In my last post I addressed the focus on marginalization, alienation, and relative deprivation in the discourse about radicalization and counter-radicalization, as seen in Daniel Benjamin’s speech last month on CT policy. I pointed out that these are discredited and/or insufficient explanations for why violent radicalization – and indeed movement participation as a whole – occurs. As I noted, we find that individual terrorists do not experience higher levels of relative deprivation, but that they often come from communities or even countries that are relatively deprived. This, however, should not come as a surprise as most places and communities have less than other countries and communities.
Thus, saying that violent extremism emerges from relatively deprived communities is not much more analytically useful than observing that violent extremism emerges from communities where they breathe oxygen. Both are everywhere. Not to mention the fact that violent extremism also emerges from communities that are not relatively deprived (but not communities where they don’t breathe oxygen…so far, at least).
This brings me to another quote from Daniel Benjamin’s speech:
There is no denying that when children have no hope for an education, when young people have no hope for a job and feel disconnected from the modern world, when governments fail to provide for the basic needs of their people, when people despair and are aggrieved, they become more susceptible to extremist ideologies.
Benjamin’s speech reflects the assumption that grievances represent root causes and that it thus is possible to identify grievances, structural strain and dysfunction which have ‘alienated’ individuals from society, driving them to look for different providers of belonging, satisfaction, and meaning which can lead them to violent Islamism. The implication is that, if the right grievances and system imbalances can be identified, we can tackle the ‘roots’ of terrorism by changing policies or implementing programs aimed at resolving them. As a result, individuals will feel less alienated and extremism melts away.
The trouble with this logic is grievances are ubiquitous, but collective extremist ideologies aren’t.

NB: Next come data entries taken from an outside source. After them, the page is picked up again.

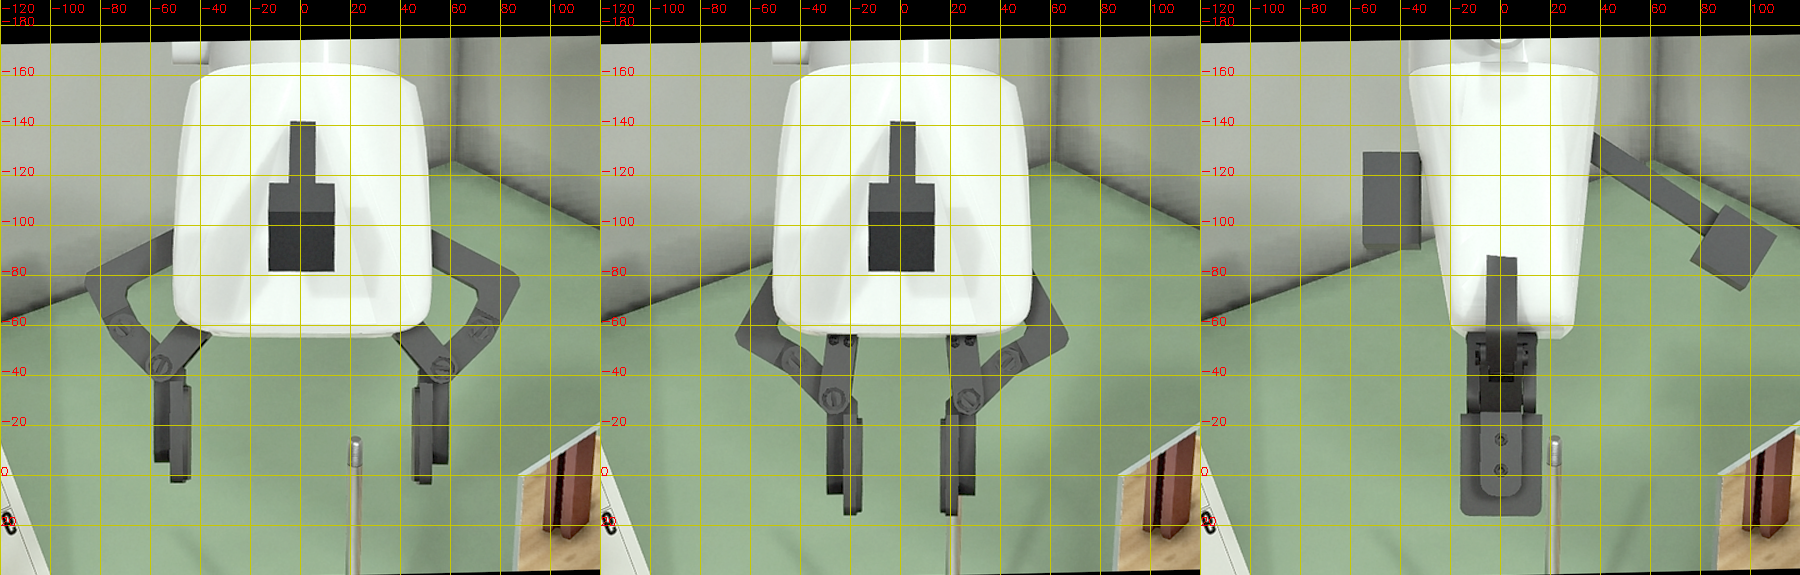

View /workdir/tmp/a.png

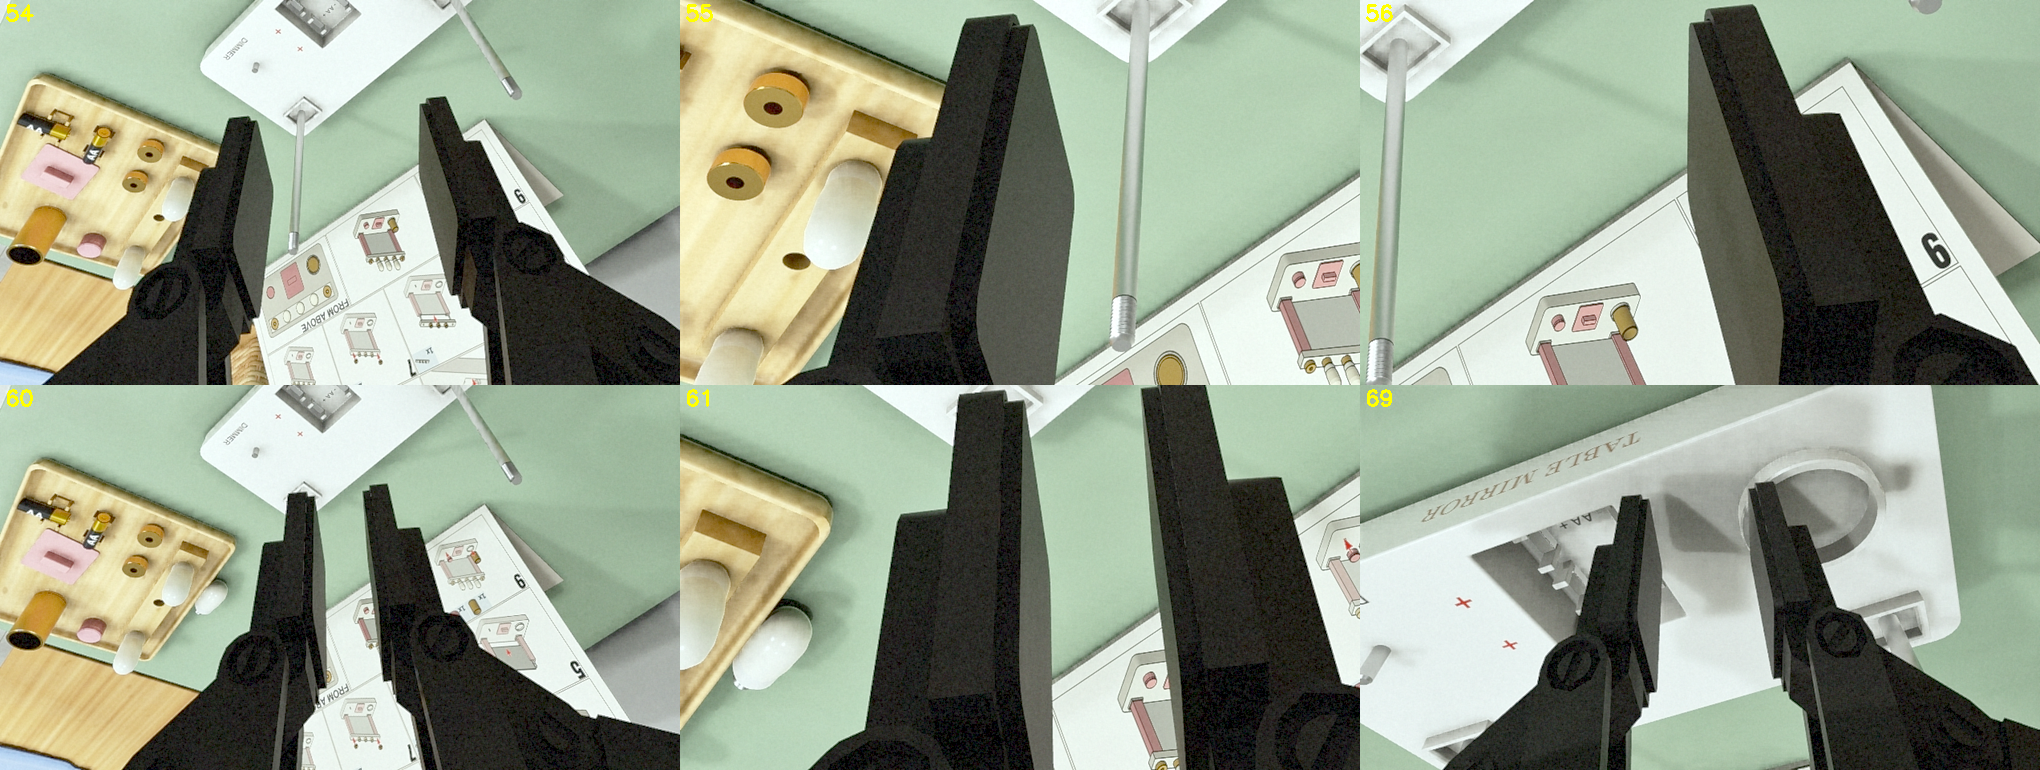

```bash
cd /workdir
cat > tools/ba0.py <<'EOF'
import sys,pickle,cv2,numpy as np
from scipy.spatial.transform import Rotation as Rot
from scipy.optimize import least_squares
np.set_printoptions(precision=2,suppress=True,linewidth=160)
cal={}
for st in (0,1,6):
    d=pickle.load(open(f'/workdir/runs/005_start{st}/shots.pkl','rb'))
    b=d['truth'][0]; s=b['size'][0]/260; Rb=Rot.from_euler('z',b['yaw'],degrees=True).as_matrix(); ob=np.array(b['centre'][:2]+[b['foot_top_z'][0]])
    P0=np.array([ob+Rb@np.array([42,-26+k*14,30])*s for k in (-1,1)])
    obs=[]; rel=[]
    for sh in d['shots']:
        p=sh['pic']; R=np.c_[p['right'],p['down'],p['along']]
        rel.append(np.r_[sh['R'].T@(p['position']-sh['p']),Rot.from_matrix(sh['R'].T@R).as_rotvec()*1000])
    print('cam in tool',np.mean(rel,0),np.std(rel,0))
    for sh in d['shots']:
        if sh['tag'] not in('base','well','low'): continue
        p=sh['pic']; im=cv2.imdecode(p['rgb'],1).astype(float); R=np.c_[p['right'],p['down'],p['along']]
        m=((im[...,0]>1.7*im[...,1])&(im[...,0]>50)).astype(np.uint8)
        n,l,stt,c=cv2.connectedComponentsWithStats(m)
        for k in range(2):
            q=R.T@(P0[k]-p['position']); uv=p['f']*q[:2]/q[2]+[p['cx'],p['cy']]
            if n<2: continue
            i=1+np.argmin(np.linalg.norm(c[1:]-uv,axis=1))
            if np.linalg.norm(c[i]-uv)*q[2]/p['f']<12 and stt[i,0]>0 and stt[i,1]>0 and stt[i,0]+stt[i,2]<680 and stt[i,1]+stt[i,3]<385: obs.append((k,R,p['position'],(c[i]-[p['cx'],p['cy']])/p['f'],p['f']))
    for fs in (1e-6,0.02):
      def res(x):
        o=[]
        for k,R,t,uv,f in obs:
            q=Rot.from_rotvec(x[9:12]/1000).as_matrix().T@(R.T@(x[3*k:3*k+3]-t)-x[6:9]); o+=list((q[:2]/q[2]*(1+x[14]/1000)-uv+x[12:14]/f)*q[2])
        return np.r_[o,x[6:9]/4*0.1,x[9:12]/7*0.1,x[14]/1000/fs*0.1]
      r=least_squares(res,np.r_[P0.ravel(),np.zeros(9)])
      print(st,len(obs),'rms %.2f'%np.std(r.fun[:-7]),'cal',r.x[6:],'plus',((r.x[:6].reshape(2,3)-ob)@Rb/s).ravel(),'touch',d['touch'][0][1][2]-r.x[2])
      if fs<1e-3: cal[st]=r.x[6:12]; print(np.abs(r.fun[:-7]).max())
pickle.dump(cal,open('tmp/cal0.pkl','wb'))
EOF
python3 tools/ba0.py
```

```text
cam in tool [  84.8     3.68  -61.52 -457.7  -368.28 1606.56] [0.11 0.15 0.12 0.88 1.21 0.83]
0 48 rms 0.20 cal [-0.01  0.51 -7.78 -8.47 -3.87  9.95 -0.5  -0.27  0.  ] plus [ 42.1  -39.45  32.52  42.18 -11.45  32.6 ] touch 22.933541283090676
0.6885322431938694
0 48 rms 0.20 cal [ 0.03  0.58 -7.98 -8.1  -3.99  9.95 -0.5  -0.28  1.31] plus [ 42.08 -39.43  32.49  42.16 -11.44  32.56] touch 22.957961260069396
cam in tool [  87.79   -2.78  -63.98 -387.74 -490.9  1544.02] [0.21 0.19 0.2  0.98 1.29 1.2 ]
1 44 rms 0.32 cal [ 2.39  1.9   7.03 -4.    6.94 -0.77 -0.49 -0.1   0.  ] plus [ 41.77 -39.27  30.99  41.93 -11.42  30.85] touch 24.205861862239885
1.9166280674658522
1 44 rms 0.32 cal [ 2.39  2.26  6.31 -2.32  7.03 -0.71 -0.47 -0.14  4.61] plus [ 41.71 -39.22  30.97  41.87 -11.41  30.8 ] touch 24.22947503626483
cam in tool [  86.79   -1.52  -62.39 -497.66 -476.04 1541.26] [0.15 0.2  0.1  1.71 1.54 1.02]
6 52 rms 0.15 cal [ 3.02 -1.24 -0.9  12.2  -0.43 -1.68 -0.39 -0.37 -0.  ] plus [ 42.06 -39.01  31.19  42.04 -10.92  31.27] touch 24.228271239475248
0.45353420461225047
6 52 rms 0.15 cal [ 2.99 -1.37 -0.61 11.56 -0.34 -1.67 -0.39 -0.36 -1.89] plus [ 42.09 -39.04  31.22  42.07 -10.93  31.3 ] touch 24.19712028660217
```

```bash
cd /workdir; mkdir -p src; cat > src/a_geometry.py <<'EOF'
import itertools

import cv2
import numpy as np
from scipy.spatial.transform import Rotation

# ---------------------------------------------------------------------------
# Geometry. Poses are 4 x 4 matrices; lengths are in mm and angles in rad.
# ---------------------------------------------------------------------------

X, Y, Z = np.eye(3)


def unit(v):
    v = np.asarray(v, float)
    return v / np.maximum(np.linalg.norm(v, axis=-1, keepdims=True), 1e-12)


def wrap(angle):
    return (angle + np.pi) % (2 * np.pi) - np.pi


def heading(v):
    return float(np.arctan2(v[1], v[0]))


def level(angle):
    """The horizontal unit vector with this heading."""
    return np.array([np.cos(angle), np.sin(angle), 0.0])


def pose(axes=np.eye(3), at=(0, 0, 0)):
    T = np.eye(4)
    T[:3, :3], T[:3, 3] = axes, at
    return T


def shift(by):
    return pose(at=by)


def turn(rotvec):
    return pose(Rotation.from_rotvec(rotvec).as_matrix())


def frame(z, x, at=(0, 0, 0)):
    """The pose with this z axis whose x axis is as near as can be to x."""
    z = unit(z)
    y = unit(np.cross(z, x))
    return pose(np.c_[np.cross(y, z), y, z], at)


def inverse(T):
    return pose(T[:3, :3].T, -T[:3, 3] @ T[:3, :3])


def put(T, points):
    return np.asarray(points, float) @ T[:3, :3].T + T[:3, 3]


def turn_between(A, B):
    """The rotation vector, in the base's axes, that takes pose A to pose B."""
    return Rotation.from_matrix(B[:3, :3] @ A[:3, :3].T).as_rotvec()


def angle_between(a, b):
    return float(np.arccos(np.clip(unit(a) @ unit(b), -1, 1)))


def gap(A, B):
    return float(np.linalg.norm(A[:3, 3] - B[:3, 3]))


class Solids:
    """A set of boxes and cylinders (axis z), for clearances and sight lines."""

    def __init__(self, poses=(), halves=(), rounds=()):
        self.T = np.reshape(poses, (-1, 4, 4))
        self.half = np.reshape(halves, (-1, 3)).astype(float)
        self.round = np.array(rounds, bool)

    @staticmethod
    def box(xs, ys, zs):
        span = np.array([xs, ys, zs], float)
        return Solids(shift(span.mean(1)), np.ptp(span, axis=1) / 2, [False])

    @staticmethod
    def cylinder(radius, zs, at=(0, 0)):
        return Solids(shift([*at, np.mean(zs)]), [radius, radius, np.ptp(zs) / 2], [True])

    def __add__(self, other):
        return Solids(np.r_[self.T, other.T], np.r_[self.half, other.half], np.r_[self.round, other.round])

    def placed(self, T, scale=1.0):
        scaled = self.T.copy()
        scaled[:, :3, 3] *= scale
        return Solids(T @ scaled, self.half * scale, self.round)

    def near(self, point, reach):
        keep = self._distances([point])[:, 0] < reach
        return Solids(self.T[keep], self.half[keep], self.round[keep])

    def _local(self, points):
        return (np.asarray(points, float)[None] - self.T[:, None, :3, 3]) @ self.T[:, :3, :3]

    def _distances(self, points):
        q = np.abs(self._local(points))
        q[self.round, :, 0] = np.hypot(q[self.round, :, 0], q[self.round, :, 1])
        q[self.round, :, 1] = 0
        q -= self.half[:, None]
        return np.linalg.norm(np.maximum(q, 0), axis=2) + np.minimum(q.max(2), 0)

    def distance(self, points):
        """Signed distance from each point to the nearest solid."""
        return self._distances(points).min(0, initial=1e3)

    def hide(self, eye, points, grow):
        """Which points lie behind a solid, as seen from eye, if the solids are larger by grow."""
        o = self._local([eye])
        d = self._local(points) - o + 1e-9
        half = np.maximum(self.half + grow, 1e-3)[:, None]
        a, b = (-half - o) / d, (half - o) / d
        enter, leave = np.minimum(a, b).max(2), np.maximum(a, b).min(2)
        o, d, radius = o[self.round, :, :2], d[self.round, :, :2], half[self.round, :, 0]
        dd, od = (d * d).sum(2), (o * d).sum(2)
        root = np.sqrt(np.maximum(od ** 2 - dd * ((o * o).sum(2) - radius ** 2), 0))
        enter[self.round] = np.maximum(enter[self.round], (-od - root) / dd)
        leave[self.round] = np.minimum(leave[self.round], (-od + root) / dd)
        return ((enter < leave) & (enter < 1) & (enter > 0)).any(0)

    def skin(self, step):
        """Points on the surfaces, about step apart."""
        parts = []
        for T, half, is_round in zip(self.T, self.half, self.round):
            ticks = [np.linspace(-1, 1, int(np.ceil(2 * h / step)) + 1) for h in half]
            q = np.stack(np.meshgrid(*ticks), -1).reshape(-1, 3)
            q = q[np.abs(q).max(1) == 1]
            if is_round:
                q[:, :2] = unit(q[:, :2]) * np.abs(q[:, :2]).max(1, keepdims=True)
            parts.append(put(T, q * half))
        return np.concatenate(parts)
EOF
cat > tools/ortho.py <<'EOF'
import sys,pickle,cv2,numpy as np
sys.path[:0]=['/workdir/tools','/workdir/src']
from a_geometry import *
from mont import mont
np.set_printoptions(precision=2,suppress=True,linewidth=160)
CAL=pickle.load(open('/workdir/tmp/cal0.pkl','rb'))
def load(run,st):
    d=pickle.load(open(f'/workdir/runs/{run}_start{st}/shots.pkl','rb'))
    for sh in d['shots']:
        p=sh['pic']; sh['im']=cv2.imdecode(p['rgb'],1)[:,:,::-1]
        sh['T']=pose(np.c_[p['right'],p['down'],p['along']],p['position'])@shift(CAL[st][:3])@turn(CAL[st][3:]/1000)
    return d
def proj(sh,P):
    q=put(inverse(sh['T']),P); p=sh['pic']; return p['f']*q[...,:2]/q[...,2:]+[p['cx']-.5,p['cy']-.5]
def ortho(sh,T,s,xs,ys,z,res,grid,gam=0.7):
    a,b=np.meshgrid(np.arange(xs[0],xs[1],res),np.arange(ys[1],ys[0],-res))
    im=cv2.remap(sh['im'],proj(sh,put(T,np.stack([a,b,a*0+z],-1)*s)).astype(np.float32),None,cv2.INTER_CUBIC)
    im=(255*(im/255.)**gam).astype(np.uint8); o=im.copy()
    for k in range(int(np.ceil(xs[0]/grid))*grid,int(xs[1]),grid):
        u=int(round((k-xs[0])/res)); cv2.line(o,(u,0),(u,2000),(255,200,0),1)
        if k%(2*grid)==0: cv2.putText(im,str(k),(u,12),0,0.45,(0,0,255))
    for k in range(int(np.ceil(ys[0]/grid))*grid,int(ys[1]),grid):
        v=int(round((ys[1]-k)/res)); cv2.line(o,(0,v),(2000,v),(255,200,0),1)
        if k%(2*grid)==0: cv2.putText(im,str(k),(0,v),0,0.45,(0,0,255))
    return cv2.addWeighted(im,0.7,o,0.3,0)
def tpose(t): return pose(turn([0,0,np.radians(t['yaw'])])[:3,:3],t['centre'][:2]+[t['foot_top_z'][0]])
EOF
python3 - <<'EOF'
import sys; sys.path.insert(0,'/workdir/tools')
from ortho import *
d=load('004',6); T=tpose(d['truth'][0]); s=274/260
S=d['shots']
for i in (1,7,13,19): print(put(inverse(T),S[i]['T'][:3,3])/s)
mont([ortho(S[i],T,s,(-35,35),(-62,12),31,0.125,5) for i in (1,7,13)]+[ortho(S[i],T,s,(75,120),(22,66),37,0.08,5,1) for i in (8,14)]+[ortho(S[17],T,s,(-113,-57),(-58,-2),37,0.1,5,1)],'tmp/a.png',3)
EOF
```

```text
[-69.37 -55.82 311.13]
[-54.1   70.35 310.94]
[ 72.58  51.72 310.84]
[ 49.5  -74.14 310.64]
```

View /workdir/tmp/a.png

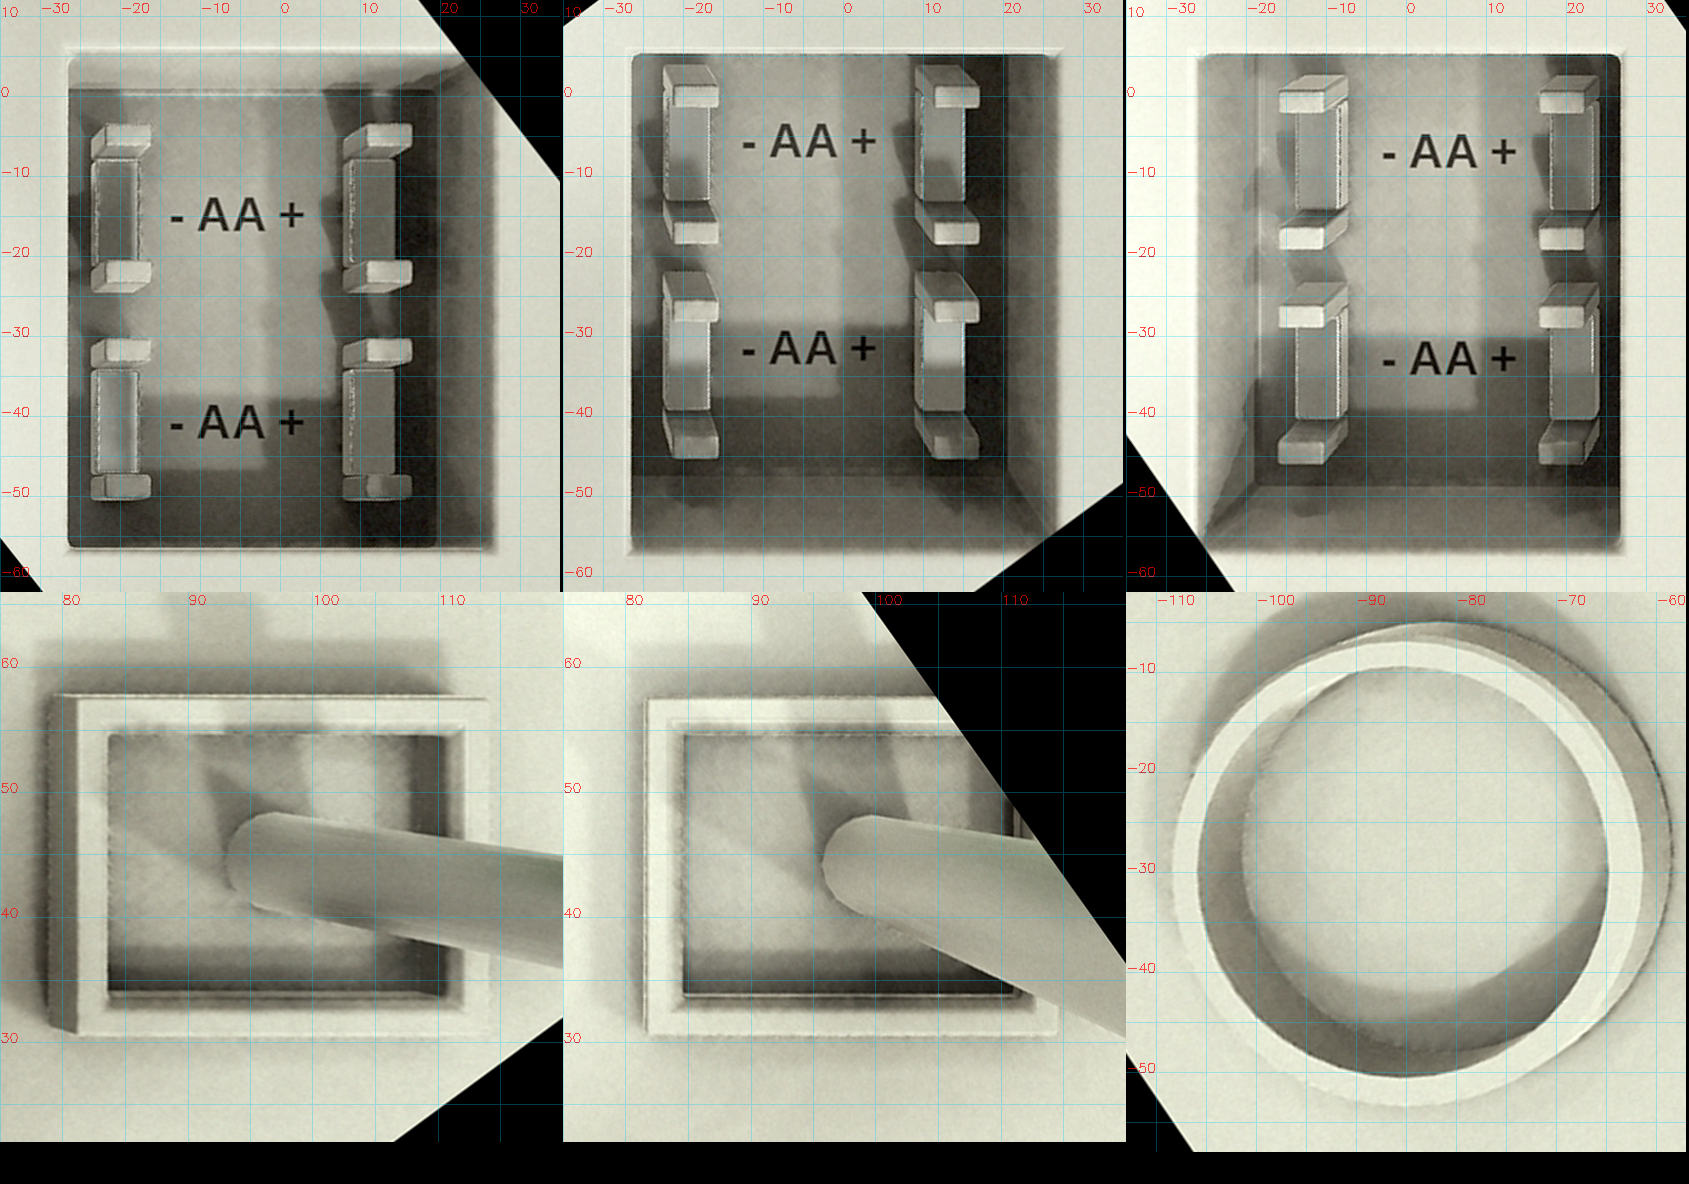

Grievances do not lead to ubiquitous terrorism. They don’t lead to ubiquitous violence. They don’t even lead to ubiquitous collective action of a milder sort, like protests and boycotts.
As Trotsky said, ‘In reality the mere existence of privations is not enough to cause an insurrection; if it were, the masses would be always in revolt.’ Most of the poorest countries in the world, where basic needs are not provided (except for a select elite), and jobs are few and far between have produced little or no terrorism, despite the presence of deprivation – both absolute and relative – political disenfranchisement, and other things to be aggrieved about.
Along these lines, Wiktorowicz decries ‘overly simplistic formulation of an inexorable linkage between structural strain and movement contention.’
He continues:
Systems are not inherently balanced or static, but rather consistently dynamic as they experience the pressures and strains of societal changes, events, and interactions. More importantly, structural strain and the discontent it produces (the alleged catalyst for contentious action) are ubiquitous in all societies…yet do not always elicit a movement….Movements are not merely psychological coping mechanisms.
So if strain, deprivation, grievance and discontent are everywhere on every country and in every ethno-religious community, how do we account for violent Islamism? How do we account for the majority of people that do not become involved in it? Why do some ‘aggrieved’ people choose terrorism over crime or charity or political involvement? The answer is: we need to look elsewhere or bad policy will result.
Bert Klandermans, professor of applied social psychology at Free University (Amsterdam), argues that grievance interpretation is at the core of the social construction of contention and ‘interpretations, rather than reality itself, guide political actions…’
But we don’t want to get ahead of ourselves. We first must address collective identity, or that sense of ‘we-ness’ that makes the interpretations meaningful and relevant to the individual and group. This is the most crucial and under-appreciated element of ‘radicalization’ – violent or otherwise. Crucial because without it, the rest doesn’t happen.